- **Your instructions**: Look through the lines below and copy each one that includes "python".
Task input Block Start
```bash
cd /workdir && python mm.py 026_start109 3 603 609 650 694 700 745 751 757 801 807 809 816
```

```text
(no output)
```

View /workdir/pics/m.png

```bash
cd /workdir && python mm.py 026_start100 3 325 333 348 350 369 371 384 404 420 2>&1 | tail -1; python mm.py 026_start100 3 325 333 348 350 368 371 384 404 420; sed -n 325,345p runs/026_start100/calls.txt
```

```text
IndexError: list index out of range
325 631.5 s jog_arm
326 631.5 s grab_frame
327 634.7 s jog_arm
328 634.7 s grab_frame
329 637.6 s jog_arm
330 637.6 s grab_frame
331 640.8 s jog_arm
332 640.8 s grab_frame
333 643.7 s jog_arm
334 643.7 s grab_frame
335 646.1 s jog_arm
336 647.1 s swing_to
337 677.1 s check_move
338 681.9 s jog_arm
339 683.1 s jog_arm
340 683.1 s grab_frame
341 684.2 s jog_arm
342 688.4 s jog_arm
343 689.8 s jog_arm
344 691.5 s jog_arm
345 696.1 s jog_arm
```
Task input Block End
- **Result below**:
cd /workdir && python mm.py 026_start109 3 603 609 650 694 700 745 751 757 801 807 809 816
cd /workdir && python mm.py 026_start100 3 325 333 348 350 369 371 384 404 420 2>&1 | tail -1; python mm.py 026_start100 3 325 333 348 350 368 371 384 404 420; sed -n 325,345p runs/026_start100/calls.txt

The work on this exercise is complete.